Pella offers consumers and professionals a full range of residential and commercial products under three distinct product lines: Architect Series, Designer Series and ProLine.

The Pella sales branch network operates Pella Window Stores, Windowscaping Centers and Selection Centers. Pella Windowscaping and Selection Centers are designed to help homeowners make the most informed window and door decisions as they build or remodel. Offering complete resources and unique design ideas, these centers help guide consumers in selecting the "perfect look" for their homes.

Pella has manufacturing facilities throughout Iowa: Designer Series and Architect Series products are built at its 1.65 million-square-foot plant in Pella; in Carroll, an automated plant manufactures ProLine doors and double-hung windows; a plant in Story City produces ProLine casement windows; a factory in Shenandoah manufactures custom and commercial products; and a manufacturing facility in Sioux Center produces Pella's Architect Series casement windows. Pella's newest facility is a Northeast regional warehouse in Gettysburg, Pa. It will open later this year, to be followed next year by manufacturing operations in Gettysburg.

Pella is an interesting study in contrasts. It is a people-friendly, non-union company that offers fairly generous benefits, bonus plans and attractive, profit sharing opportunities. Listed last year as No. 47 on Fortune Magazine's roster of "Best Companies to Work For," Pella moved to No. 21 for 2001. The company is, in some ways, old-fashioned. Pella accommodated its considerable growth over the past two decades not by dramatically expanding its key facilities but by launching new manufacturing sites in other small Iowa towns, such as Story City, Carroll, Sioux Center and Shenandoah.

"We like to spread the wealth around," explains Jennifer Grove, a Pella spokeswoman. "Sure, we could make a manufacturing plant that has 1,200 employees, but we try to keep it within a magic 350 to 600. Basically we look for two elements: the best opportunity for a quality work force, and a city that will embrace us as a corporate citizen."

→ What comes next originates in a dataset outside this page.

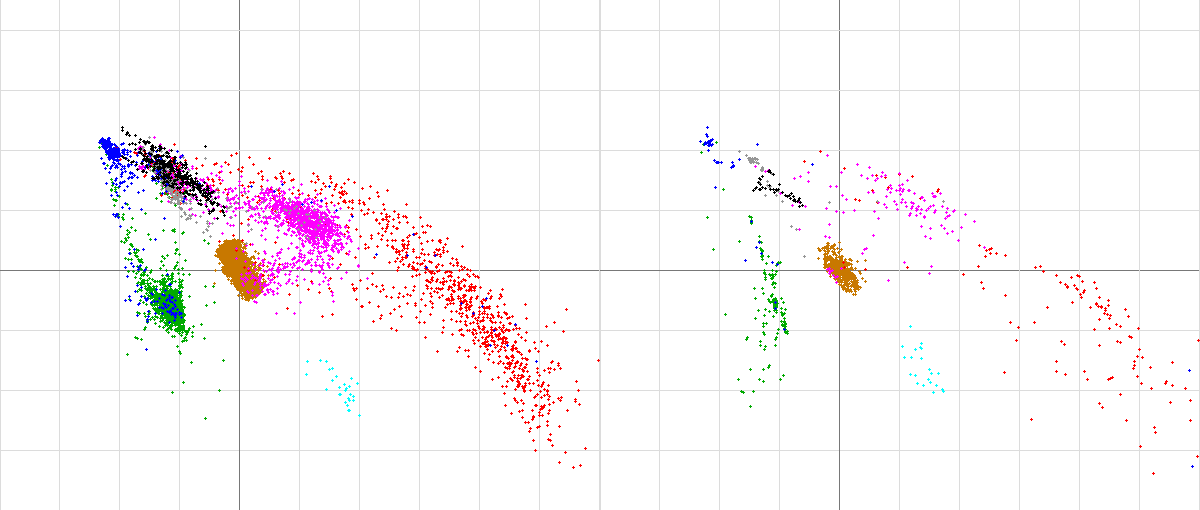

Warm and fuzzy though that image might seem, inside the company is all business. Since encountering and subsequently embracing the inclusive, continuous improvement practice of kaizen during a visit to a United Technologies plant in Tennessee in the early 1990s, Pella executives routinely have relied on kaizen sessions to drive improvements throughout the company and its subsidiaries. Nearly a thousand of these sessions - most of them involving a select team focusing on a specific process - have occurred within Pella over the past 24 months.

Pella embraces a "focused factory" and in-sequence manufacturing strategy where most production lines are self-contained units that make all their own parts for a continuously changing mix of products.

"Overall process improvement is a company mantra around here," Grove acknowledges. "We examine every process - it can be as small as the process the administrative assistants employ when they answer the phone, or it can be a whole value chain such as an order entry system." Kaizen sessions have resulted in hundreds of efficiency gains and cost reductions, from a steady shortening of lead times and inventory turns to greater productivity from workers to reduced levels of raw materials inventory at plant locations. On this latter note, for example, glass suppliers that used to ship two-week supplies to Pella now shuttle sequentially loaded, custom-cut glass to Pella's production lines several times each shift. Production lines have been worked and re-worked in kaizen sessions. As a result, the company virtually has abandoned its once-common practice of batch-producing parts and subassemblies for its plants on dedicated production lines. Instead, Pella embraces a "focused factory" and in-sequence manufacturing strategy where most production lines are self-contained units that make all their own parts for a continuously changing mix of products. The few batch production activities that do take place have been dramatically reduced in quantity - some from two-week inventory batches to two-hour supplies - and are closely coordinated with production line schedules.

Consolidation Center
While Pella's site-selection strategy works well in the employee and community relations, it adds considerable complexity to the logistics challenge. Several years ago the company formalized a consolidation center at its Pella site to serve as a hub of sorts. Using McHugh's transportation management system for load planning, Pella's managers manipulate the routing of the company's fleet of 12 road units as well as its core group of contract carriers to shuttle finished products from the various manufacturing sites to the consolidation center in Pella. There, individual elements of each customer order are combined and shipped out to customers. Carriers backhaul lumber, glass, plastic and other raw materials to the consolidation center, which feeds the materials back to the manufacturing sites.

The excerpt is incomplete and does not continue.